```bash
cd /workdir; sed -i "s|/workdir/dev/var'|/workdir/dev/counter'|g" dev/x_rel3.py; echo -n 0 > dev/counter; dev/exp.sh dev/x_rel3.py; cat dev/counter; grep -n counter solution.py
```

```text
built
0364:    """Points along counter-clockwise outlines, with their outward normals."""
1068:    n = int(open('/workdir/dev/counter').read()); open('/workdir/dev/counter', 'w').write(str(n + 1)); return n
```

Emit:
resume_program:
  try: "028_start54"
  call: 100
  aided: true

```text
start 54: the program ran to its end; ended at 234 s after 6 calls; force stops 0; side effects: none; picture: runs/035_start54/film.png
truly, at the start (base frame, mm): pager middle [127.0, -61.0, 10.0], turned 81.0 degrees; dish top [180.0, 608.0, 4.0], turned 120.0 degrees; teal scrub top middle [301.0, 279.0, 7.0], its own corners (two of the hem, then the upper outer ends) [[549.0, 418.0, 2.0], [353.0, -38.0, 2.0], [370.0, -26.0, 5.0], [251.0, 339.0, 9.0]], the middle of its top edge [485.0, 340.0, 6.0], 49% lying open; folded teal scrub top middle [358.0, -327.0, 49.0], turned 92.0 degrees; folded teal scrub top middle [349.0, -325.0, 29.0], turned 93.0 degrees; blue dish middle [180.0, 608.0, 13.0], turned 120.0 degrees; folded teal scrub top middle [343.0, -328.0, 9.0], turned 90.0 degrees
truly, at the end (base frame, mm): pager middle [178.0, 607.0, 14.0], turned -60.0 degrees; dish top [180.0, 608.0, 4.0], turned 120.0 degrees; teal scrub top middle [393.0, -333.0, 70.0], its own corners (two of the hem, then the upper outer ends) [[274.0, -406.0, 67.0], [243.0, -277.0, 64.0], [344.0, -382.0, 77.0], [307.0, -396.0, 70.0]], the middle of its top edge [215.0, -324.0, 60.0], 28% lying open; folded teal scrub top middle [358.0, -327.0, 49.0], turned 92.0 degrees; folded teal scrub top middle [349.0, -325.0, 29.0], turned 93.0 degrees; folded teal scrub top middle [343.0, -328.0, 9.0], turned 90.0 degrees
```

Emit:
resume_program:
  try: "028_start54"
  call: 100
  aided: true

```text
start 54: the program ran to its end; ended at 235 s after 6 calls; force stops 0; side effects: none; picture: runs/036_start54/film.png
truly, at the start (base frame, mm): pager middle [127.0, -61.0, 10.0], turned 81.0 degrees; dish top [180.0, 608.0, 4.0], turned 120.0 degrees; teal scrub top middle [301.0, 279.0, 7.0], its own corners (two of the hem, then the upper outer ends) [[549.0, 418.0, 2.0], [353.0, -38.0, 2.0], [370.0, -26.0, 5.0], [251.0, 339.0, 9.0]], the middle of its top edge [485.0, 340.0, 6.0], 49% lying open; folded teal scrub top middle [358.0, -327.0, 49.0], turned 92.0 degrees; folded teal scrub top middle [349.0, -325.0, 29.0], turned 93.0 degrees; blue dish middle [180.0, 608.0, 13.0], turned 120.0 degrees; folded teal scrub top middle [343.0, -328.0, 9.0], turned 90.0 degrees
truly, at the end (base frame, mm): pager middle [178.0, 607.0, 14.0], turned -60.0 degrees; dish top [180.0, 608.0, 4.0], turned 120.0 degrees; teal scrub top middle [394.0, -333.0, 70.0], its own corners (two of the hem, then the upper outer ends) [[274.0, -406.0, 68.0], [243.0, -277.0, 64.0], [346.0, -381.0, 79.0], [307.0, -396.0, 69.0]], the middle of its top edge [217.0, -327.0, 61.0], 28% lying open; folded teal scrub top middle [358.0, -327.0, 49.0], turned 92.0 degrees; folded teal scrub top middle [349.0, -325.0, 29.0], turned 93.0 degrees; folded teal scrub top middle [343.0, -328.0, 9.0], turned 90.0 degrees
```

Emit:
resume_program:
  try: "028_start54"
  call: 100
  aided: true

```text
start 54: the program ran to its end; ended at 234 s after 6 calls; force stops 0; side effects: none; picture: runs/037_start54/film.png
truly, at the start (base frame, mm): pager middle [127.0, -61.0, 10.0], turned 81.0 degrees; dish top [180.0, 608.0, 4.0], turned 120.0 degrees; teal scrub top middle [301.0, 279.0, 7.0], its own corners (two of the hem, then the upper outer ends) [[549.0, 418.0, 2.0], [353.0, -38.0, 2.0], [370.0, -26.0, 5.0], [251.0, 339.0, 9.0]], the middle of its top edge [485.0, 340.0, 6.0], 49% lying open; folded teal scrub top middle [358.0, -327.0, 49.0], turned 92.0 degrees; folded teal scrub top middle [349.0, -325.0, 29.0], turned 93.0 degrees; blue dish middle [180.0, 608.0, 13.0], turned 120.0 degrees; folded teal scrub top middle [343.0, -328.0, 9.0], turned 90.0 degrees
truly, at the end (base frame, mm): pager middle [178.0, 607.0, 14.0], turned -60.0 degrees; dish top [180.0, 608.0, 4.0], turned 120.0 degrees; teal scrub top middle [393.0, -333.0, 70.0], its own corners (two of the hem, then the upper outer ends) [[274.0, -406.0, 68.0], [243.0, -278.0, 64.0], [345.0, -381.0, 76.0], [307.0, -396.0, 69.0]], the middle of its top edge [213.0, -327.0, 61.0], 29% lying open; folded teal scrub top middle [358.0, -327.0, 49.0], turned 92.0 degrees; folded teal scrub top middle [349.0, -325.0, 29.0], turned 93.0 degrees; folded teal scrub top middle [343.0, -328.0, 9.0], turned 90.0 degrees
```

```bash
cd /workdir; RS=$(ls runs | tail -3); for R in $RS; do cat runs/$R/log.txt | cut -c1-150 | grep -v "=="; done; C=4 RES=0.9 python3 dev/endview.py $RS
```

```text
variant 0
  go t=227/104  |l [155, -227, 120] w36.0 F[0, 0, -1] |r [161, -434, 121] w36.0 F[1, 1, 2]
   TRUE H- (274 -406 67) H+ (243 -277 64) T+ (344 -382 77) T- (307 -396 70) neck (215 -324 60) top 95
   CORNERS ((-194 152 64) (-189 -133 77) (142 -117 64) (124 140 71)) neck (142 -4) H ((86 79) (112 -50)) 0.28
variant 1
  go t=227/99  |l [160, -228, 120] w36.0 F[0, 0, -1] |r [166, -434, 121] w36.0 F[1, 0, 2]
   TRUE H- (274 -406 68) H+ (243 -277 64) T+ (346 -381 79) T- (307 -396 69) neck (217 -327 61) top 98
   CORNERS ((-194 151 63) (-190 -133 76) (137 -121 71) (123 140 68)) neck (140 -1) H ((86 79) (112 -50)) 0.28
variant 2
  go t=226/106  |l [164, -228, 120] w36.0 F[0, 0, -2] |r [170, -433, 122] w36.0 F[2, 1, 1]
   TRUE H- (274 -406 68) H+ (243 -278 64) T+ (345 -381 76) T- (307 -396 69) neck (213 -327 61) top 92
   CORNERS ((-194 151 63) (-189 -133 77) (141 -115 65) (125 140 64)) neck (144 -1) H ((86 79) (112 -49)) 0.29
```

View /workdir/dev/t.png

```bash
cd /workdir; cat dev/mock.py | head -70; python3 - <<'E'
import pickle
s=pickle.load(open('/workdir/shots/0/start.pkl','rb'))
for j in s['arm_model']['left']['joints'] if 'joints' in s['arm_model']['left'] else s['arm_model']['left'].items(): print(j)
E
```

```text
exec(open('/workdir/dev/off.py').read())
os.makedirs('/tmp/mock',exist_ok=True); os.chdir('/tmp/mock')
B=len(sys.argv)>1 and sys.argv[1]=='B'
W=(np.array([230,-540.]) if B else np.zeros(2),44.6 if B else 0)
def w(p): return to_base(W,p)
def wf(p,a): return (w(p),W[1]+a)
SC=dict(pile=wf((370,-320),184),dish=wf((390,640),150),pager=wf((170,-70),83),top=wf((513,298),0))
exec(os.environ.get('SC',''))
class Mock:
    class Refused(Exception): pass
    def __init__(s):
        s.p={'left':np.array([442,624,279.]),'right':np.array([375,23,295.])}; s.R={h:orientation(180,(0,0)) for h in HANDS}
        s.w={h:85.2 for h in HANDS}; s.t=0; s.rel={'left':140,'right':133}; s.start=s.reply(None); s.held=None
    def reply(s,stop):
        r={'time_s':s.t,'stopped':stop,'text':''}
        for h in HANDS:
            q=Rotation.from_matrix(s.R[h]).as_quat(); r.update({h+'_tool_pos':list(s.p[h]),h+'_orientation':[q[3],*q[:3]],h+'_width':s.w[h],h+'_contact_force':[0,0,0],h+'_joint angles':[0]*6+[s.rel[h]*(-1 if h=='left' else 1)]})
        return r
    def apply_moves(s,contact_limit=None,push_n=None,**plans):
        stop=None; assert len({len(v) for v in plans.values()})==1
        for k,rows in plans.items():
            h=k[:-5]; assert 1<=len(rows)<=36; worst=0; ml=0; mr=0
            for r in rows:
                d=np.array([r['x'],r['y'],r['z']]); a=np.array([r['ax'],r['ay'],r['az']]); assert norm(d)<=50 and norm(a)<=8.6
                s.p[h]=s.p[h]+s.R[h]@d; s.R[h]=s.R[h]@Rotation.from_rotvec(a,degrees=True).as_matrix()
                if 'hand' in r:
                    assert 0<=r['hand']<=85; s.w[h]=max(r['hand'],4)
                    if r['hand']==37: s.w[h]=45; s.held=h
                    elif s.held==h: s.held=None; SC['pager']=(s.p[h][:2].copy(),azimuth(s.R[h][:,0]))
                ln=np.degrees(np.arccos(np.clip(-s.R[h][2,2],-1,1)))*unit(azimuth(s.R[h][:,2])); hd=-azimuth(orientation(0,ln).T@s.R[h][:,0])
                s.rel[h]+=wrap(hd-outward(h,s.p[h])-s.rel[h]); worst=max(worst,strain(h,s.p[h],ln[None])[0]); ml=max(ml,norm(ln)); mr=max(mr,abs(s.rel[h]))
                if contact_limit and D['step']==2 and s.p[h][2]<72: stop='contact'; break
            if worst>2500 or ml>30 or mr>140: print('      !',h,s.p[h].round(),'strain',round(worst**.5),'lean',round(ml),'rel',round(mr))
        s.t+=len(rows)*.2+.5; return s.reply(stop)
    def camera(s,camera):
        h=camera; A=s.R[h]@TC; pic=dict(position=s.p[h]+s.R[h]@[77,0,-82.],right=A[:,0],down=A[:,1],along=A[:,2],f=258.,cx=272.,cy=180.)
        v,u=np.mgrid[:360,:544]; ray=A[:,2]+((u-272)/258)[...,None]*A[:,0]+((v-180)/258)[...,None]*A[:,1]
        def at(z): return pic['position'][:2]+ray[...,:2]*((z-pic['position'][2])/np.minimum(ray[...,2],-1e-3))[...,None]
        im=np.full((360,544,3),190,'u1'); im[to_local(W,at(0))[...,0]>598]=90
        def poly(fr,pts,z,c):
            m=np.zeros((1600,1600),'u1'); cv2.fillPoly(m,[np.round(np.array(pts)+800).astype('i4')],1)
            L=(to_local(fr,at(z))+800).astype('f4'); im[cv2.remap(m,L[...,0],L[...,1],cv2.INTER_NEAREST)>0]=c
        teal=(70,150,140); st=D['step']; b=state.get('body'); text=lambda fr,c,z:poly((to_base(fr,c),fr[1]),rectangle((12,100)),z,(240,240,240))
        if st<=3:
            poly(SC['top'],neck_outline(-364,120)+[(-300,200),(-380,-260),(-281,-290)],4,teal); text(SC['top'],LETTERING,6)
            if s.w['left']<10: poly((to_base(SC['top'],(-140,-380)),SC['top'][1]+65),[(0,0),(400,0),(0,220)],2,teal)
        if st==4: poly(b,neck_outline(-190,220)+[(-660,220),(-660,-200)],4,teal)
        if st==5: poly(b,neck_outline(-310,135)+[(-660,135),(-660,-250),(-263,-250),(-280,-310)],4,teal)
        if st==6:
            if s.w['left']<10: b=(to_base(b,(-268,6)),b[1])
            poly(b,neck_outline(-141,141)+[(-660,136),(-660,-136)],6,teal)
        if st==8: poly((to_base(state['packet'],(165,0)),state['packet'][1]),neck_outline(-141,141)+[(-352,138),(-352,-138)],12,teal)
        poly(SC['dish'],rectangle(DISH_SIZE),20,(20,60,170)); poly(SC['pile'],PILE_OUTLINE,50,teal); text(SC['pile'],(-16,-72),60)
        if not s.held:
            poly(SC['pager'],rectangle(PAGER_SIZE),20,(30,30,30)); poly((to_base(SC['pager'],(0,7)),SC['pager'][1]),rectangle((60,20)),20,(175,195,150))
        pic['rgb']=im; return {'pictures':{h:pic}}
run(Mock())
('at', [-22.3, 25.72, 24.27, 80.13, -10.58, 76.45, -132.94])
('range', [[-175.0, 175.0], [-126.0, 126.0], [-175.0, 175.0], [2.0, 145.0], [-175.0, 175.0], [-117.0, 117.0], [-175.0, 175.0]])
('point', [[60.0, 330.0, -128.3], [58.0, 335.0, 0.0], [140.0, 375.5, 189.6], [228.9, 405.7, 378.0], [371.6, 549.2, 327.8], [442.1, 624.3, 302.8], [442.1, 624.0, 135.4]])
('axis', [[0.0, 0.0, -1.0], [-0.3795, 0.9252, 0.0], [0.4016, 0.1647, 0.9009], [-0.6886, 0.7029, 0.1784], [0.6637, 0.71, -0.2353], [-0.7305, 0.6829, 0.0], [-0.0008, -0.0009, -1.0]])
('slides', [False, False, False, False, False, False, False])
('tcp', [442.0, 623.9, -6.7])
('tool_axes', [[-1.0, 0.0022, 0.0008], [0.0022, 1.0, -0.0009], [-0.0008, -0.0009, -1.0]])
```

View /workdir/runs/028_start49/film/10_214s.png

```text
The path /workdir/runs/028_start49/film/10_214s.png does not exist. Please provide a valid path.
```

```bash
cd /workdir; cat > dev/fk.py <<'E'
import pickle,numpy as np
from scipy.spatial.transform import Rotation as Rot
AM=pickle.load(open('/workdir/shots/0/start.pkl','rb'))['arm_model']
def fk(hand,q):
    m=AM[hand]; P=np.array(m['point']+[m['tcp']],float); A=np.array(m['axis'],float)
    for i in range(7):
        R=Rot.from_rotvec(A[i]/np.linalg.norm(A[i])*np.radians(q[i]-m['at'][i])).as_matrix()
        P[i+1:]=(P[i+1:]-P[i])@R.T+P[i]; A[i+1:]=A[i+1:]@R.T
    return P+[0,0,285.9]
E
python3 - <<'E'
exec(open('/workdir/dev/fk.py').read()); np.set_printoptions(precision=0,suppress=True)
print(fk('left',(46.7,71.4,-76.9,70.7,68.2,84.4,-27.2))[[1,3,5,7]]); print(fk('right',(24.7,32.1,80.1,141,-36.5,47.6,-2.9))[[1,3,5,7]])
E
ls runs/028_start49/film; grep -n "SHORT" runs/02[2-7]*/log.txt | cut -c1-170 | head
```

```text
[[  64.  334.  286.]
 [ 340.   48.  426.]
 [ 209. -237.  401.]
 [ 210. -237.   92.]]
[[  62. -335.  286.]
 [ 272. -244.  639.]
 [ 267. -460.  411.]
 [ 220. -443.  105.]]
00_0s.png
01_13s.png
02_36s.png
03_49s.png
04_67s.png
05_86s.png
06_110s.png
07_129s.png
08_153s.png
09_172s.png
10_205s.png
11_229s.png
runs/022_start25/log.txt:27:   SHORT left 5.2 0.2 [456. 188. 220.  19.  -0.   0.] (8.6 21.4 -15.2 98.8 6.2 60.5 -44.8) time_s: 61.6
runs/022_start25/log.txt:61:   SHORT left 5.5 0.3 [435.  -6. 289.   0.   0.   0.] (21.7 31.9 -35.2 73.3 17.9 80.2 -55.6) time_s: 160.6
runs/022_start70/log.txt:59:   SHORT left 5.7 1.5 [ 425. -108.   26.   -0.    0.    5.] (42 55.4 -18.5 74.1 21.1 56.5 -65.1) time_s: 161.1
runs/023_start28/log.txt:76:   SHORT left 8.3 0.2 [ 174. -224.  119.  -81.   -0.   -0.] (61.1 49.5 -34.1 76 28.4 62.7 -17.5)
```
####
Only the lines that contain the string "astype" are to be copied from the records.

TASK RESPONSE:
            m=np.zeros((1600,1600),'u1'); cv2.fillPoly(m,[np.round(np.array(pts)+800).astype('i4')],1)
            L=(to_local(fr,at(z))+800).astype('f4'); im[cv2.remap(m,L[...,0],L[...,1],cv2.INTER_NEAREST)>0]=c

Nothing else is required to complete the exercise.